Italy to remain in recession until late 2013, OECD warns
Weakened European economies and the short-term consequences of fiscal tightening will mean that Italy remains in recession until 2013, says a new report from the OECD.
Recession in Italy will persist despite the significant structural reforms introduced in late 2011 by Prime Minister Mario Monti.
“Activity seems likely to continue to decline over the next year but will turn up in late 2013,” said OECD chief economist Pier Carlo Padoan. Planned spending cuts and tax increases should further reduce the deficit to a very low level in 2013 and are on track to eliminate it in 2014.
“Some additional fiscal action may be needed, given the projected recession but prudent government assumptions about revenues from anti tax-evasion measures provide a safety margin. Structural reforms have already boosted longer-term prospects and must continue. Reductions in real wages to bring them more in line with productivity would boost competitiveness and contain unemployment,” the report said.

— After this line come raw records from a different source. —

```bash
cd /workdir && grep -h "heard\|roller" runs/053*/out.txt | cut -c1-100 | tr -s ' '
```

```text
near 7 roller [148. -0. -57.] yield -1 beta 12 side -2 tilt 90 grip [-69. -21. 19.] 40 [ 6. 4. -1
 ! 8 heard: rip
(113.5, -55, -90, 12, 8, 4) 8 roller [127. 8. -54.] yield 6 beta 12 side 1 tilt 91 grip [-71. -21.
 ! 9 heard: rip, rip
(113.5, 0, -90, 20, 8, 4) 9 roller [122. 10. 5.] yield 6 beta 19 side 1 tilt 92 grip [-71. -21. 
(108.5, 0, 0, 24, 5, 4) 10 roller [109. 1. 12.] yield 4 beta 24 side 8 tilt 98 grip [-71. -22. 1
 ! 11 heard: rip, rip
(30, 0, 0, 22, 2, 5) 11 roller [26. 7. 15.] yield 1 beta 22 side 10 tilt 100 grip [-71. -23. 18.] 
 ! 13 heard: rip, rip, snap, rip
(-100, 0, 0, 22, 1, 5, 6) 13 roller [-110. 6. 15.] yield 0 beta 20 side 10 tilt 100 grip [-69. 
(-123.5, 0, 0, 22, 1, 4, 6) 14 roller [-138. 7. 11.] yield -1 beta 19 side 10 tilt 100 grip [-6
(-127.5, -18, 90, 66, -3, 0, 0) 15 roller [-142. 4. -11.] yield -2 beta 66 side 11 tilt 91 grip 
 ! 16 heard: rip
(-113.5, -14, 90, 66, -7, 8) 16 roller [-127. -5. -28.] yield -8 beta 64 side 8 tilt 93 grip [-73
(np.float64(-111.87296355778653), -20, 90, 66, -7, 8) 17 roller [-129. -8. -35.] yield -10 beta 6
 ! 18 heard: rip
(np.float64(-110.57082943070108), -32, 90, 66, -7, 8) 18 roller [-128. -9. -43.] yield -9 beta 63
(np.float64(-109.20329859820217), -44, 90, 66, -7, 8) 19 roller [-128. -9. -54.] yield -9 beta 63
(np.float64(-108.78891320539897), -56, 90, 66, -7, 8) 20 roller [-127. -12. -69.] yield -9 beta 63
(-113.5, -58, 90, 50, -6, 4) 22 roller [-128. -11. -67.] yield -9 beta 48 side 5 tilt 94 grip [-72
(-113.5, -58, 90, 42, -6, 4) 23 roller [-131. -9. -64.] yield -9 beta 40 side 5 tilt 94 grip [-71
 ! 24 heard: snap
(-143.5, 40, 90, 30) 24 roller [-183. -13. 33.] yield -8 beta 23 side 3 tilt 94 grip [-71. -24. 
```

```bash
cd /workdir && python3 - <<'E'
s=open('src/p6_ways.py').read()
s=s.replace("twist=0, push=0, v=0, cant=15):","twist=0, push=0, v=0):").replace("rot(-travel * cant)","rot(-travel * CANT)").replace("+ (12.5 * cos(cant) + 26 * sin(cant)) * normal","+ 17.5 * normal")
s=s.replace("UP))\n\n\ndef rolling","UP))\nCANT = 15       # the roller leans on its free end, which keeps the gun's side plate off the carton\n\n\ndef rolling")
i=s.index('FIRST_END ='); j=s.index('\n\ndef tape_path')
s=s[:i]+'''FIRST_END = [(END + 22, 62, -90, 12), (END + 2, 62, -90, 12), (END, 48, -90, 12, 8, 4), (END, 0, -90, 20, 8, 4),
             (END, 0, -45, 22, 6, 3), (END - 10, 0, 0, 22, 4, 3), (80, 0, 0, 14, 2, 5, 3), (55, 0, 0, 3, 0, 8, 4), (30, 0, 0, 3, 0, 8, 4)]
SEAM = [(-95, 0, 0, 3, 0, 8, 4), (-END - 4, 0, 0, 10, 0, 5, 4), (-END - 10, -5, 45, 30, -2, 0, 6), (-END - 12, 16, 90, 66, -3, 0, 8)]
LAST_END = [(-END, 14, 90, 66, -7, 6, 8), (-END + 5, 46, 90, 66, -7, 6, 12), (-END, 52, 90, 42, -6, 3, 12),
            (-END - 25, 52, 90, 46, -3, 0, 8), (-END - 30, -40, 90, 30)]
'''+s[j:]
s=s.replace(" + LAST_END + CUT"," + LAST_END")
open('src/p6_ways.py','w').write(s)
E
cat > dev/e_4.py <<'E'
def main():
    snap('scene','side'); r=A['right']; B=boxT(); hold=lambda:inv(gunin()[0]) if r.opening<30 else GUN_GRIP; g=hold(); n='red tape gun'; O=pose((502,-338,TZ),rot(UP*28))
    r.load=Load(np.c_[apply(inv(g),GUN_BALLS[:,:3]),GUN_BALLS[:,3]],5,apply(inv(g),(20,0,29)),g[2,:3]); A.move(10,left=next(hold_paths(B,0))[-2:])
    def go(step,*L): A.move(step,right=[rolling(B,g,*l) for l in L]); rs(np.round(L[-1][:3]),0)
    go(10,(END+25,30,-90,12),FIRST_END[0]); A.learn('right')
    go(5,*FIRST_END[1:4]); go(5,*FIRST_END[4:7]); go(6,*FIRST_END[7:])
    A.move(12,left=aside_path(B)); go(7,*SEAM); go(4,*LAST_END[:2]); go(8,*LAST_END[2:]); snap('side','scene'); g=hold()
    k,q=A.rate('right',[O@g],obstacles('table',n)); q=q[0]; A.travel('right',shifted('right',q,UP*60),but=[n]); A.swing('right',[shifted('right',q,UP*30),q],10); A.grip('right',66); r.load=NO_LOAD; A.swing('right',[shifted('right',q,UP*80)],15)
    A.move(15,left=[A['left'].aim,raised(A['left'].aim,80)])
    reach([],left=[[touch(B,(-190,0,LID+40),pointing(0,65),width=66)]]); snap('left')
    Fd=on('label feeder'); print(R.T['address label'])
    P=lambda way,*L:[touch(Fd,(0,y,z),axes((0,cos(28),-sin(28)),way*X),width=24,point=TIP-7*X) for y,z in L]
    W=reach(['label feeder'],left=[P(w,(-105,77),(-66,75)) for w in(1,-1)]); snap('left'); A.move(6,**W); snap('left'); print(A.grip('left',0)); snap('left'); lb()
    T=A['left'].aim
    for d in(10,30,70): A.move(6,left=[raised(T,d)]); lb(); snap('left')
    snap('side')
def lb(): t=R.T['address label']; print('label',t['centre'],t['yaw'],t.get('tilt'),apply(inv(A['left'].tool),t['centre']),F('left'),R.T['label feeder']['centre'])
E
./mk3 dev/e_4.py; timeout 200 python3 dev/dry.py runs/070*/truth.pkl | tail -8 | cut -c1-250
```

The OECD has cut its growth forecasts for the eurozone, warning that the debt crisis in the area could pull it into a vicious downward spiral without the right policy action.
“The crisis in the euro zone remains the single biggest downside risk facing the global outlook,” said Padoan.
At European level, Padoan warned that failure to act immediately could lead to a worsening of the European crisis and spill-overs beyond the euro area, with serious consequences for the global economy.
“Avoiding such a scenario requires action to be taken both at country and supranational level.”
Fiscal consolidation and structural measures must proceed hand in hand, to make the adjustment process as growth-friendly as possible. The reform agenda must also be specifically targeted at supporting employment, reducing inequalities and protecting the weakest segments of the population,” the report said.